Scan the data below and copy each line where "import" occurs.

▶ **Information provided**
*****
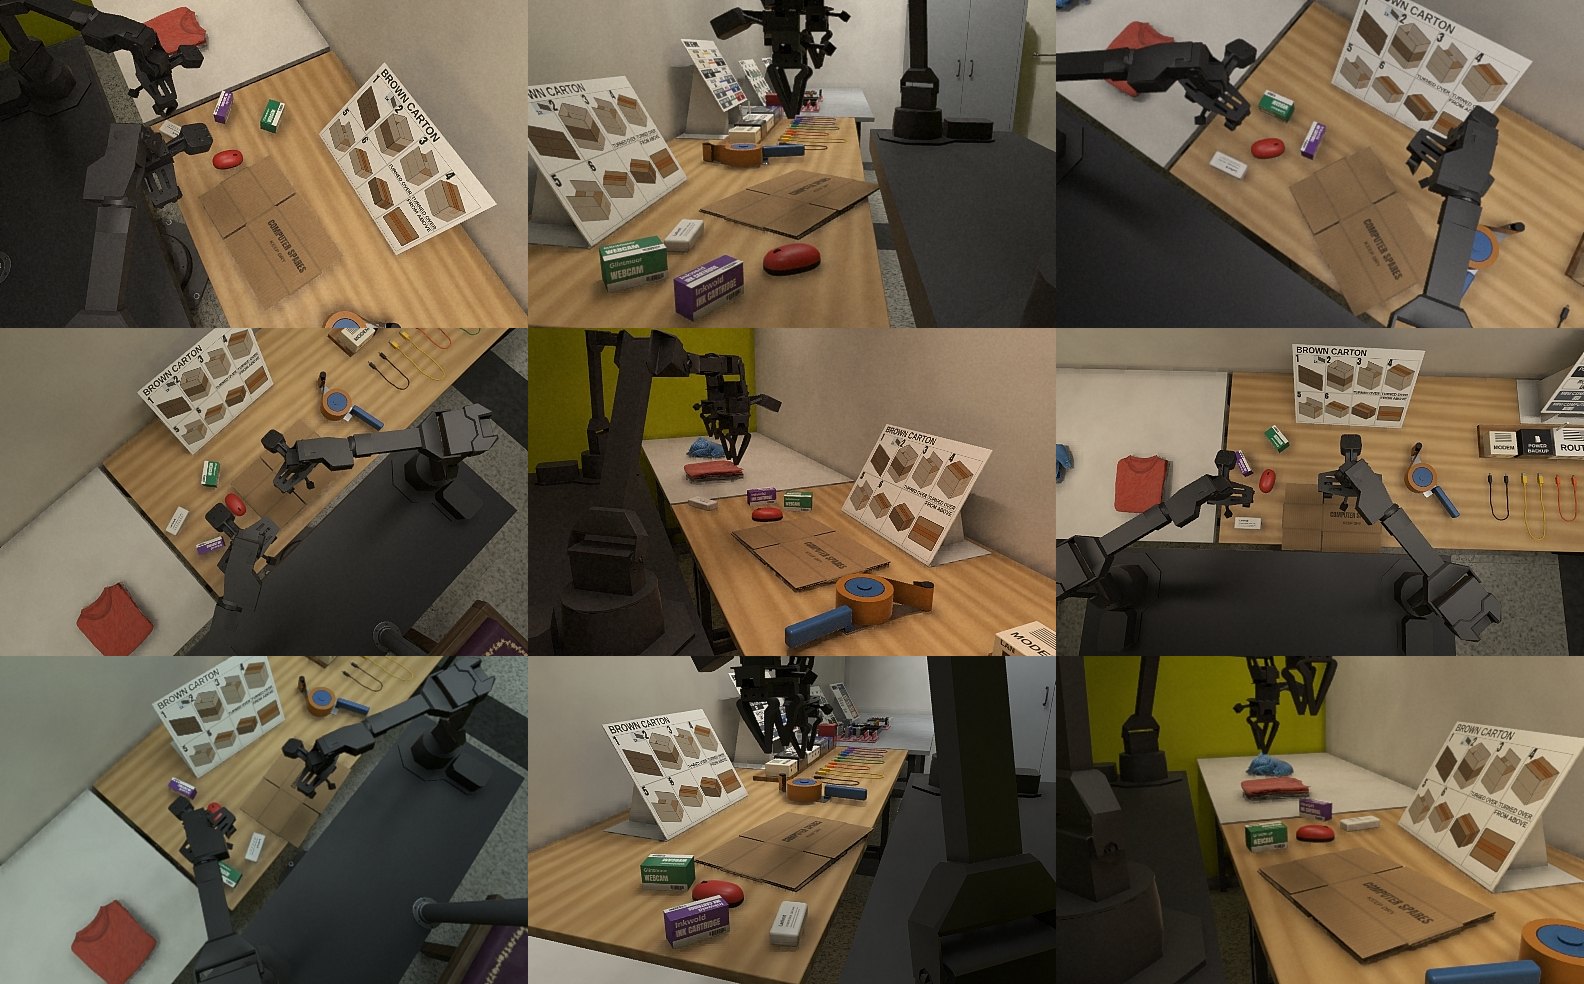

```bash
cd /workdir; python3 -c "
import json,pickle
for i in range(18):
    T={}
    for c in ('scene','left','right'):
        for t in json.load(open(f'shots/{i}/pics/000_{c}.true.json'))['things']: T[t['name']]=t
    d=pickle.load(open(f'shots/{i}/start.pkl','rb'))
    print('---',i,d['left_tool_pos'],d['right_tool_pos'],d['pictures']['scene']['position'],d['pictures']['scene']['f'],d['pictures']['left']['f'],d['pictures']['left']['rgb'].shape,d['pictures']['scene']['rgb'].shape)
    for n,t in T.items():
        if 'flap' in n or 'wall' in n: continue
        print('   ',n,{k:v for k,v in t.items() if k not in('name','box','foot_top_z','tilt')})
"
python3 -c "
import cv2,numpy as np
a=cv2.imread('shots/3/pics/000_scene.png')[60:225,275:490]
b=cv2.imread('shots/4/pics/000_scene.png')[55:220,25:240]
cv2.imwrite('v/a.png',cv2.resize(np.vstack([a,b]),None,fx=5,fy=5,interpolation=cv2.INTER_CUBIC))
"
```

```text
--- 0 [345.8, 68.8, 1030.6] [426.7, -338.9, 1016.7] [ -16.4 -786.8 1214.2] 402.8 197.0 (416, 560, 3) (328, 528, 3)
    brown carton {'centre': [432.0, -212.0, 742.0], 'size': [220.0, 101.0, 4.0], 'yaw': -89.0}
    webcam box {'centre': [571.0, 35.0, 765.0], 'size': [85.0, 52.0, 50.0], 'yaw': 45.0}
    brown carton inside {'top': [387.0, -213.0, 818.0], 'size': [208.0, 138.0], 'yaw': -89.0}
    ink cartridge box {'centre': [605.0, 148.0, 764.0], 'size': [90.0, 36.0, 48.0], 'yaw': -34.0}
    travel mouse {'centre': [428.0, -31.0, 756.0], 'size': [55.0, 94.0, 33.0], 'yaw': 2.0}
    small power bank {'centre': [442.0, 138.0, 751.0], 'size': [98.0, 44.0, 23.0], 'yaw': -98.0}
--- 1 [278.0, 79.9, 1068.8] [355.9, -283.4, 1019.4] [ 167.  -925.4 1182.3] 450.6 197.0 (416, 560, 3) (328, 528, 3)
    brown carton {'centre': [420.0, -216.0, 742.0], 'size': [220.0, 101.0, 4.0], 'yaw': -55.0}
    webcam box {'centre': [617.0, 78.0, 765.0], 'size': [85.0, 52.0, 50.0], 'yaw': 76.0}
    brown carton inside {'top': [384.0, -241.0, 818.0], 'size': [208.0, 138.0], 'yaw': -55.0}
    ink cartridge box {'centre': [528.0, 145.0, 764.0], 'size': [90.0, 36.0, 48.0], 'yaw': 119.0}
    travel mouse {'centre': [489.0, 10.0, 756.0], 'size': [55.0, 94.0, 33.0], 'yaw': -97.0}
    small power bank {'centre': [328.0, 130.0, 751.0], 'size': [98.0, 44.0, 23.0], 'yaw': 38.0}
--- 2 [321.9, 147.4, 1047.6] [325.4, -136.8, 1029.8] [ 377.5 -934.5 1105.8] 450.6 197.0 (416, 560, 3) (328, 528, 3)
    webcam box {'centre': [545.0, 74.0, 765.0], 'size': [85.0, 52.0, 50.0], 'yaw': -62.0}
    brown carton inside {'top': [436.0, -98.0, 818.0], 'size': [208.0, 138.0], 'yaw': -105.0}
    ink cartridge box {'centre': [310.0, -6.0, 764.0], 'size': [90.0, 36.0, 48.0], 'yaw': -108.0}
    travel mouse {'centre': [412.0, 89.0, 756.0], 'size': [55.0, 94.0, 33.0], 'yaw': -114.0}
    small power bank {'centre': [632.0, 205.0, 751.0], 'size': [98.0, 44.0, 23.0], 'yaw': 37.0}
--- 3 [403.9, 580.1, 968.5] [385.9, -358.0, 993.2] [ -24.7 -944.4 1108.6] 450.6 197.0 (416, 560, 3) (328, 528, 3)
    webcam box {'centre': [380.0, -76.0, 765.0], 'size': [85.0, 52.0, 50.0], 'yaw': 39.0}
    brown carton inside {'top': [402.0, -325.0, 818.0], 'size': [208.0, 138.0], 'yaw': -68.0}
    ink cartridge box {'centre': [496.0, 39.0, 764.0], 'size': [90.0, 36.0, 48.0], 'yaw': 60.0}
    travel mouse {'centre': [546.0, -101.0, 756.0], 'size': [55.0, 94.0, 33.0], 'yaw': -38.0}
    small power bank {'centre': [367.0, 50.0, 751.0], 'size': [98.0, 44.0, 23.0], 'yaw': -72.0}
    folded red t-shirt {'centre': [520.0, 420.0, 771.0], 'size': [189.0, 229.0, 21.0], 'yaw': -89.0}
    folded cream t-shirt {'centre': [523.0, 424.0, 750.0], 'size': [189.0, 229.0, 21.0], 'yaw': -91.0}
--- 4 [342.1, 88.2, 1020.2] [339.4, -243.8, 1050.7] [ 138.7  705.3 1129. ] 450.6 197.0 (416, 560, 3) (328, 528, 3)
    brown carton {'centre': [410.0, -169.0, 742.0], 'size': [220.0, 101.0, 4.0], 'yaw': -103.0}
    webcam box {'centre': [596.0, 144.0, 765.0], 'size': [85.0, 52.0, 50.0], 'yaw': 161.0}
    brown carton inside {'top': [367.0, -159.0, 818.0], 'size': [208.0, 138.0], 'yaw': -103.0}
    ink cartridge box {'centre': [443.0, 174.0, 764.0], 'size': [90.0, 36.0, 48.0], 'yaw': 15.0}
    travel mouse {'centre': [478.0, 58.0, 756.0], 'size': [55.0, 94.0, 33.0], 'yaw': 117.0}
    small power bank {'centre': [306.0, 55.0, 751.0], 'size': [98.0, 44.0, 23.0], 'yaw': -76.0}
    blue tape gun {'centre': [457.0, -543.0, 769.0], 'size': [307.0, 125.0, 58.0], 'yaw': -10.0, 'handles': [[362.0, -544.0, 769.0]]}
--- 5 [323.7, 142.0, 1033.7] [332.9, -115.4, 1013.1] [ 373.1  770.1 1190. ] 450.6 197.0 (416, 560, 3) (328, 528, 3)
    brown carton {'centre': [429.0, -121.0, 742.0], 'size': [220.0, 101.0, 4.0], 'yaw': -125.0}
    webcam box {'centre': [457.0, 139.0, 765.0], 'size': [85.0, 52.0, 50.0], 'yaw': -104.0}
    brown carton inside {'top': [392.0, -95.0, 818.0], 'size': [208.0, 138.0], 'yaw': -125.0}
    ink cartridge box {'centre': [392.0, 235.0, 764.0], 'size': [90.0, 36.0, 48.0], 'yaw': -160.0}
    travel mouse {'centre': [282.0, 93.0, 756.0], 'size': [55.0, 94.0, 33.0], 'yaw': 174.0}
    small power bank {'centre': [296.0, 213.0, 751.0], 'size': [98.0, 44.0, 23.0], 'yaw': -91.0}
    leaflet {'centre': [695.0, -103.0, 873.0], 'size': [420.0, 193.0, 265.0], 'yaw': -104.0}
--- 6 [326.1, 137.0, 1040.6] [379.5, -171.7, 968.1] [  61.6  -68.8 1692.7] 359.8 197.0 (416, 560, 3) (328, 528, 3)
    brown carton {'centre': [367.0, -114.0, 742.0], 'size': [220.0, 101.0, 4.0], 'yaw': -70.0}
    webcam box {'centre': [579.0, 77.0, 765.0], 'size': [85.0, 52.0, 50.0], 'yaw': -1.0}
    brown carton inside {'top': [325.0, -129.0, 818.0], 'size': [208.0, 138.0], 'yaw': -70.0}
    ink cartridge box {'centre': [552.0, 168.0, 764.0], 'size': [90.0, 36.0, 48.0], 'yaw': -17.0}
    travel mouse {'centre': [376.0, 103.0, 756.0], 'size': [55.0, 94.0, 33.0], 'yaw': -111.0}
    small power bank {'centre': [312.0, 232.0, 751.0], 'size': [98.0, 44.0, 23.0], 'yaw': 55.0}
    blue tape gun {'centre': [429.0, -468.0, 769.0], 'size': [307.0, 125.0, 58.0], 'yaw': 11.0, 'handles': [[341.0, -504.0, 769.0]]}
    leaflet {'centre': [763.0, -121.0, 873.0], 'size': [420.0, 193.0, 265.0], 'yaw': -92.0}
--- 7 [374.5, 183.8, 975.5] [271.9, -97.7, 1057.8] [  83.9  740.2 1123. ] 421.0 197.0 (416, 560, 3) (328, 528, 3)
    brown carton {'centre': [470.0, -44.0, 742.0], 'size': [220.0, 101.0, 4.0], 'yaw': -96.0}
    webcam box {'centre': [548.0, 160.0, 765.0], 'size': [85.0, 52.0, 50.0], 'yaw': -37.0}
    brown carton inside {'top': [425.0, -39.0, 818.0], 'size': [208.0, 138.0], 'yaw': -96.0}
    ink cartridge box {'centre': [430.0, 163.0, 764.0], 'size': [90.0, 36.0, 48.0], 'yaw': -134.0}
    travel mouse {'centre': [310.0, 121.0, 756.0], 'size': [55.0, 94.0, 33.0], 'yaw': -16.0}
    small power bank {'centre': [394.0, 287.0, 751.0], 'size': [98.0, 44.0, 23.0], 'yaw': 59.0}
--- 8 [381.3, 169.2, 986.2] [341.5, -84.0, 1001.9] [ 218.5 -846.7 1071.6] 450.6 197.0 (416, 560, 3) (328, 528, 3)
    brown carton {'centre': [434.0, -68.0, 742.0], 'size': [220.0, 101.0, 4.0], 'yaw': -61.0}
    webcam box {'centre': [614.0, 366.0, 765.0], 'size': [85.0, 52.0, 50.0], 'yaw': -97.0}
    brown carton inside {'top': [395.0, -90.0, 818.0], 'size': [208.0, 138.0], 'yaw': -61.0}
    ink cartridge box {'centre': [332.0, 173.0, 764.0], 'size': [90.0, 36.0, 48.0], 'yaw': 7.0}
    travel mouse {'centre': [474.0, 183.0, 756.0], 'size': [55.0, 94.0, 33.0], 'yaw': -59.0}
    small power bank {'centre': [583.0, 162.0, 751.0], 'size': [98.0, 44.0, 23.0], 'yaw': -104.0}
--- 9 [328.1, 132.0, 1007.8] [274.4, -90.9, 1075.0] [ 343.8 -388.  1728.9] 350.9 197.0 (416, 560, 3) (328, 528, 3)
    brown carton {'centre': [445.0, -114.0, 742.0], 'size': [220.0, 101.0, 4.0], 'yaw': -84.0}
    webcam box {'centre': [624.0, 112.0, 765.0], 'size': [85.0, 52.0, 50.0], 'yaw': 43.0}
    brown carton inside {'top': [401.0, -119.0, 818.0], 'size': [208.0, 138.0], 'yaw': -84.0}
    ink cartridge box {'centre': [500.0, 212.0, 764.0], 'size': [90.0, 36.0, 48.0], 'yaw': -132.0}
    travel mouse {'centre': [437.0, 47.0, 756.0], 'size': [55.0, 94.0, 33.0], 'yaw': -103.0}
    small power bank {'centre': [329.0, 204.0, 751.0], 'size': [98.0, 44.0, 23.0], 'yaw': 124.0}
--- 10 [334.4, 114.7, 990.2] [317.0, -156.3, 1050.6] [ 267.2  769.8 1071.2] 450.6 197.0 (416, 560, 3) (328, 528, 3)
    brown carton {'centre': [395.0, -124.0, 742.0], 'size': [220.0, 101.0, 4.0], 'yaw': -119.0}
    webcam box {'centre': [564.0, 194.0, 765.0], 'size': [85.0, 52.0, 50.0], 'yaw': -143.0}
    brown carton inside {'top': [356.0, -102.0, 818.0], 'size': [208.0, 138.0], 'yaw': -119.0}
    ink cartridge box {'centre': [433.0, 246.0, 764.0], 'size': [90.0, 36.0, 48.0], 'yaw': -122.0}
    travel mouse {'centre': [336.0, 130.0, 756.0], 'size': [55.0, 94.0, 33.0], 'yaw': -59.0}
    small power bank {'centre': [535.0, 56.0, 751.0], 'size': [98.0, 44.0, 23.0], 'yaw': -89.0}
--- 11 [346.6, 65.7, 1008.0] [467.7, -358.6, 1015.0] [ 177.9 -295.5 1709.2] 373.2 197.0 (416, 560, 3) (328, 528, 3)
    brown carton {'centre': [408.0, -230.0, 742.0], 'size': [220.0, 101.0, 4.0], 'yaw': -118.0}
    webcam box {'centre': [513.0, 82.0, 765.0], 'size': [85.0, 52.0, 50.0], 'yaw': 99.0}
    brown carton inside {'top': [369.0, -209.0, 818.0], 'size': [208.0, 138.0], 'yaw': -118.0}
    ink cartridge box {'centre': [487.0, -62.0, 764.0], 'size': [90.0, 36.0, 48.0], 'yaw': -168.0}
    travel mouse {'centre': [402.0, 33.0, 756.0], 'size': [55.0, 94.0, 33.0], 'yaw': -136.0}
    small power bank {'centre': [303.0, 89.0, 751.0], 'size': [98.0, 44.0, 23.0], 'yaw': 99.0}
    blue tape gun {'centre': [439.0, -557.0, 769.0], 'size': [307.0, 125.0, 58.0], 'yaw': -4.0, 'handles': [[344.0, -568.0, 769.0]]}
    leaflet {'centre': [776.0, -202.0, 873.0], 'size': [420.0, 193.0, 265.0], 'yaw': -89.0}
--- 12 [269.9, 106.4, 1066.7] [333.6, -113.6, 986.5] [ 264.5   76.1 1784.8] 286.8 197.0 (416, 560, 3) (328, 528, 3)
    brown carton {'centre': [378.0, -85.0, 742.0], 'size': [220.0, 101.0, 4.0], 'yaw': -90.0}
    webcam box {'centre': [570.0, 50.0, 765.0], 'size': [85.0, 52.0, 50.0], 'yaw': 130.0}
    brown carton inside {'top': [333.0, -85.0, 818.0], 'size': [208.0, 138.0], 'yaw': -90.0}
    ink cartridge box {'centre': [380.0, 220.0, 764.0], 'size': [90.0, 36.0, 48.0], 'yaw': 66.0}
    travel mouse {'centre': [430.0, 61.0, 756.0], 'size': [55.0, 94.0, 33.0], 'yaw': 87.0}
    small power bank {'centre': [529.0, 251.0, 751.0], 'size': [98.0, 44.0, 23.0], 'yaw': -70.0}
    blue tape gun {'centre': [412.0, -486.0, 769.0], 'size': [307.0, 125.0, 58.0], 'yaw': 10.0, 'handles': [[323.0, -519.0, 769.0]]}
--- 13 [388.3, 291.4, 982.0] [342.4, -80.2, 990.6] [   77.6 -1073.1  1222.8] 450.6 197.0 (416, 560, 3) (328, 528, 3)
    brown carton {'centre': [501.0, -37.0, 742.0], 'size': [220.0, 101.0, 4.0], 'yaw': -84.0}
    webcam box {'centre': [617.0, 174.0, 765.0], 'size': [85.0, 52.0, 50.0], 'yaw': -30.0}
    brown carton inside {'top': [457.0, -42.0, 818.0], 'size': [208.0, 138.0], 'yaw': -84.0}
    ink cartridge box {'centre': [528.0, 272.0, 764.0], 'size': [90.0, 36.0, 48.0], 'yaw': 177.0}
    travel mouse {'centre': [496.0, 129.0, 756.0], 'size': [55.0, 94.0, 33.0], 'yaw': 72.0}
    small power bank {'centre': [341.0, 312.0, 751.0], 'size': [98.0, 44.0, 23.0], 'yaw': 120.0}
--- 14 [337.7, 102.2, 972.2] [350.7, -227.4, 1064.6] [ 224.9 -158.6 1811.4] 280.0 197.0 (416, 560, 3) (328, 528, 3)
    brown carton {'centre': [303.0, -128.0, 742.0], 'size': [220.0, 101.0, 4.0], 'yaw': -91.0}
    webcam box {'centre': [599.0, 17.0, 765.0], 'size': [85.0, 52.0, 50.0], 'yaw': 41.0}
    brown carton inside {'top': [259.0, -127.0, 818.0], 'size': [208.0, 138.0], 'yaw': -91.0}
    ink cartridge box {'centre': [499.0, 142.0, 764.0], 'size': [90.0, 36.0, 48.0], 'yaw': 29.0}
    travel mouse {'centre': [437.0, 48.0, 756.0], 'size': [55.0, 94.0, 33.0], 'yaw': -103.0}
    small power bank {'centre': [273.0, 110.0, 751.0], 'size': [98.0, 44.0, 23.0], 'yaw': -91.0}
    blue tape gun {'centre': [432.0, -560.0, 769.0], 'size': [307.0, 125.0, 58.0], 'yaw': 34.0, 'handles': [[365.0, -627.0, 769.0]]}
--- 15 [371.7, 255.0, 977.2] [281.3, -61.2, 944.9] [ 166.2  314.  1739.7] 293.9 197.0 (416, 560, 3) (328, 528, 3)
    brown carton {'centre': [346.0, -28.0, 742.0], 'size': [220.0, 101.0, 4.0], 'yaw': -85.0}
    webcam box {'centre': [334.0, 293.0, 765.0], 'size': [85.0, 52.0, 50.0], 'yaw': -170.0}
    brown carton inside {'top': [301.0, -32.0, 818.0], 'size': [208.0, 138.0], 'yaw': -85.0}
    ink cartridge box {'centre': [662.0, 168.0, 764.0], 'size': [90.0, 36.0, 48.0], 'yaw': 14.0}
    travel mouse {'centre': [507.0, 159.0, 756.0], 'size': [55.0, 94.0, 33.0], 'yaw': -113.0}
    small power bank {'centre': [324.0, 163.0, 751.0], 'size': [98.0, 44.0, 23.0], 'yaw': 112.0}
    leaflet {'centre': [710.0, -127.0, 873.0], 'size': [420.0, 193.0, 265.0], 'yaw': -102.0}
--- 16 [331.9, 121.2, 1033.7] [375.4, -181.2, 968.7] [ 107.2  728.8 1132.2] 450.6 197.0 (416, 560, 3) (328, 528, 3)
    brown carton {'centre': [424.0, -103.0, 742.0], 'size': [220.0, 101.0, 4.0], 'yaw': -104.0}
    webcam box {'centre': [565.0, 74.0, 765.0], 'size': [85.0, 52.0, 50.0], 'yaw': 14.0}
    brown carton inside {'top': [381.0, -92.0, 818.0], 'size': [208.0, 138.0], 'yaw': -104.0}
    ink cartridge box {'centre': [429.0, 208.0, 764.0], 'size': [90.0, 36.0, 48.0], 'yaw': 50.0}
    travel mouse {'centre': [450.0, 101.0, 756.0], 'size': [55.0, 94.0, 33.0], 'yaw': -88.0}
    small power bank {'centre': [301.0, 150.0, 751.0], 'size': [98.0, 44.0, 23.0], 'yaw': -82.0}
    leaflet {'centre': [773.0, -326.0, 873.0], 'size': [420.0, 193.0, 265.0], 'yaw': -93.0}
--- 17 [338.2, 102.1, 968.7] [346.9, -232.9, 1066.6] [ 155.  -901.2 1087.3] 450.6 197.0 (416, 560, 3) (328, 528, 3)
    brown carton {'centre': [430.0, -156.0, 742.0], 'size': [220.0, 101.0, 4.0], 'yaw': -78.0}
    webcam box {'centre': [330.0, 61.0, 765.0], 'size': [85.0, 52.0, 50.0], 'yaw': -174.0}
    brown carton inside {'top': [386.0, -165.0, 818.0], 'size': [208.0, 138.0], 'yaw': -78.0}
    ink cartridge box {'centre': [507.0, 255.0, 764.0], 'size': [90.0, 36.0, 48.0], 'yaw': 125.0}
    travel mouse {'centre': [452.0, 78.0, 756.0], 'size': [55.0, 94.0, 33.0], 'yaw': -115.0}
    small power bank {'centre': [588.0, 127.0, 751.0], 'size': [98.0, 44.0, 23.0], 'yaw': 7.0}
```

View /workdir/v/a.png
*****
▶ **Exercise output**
import json,pickle
import cv2,numpy as np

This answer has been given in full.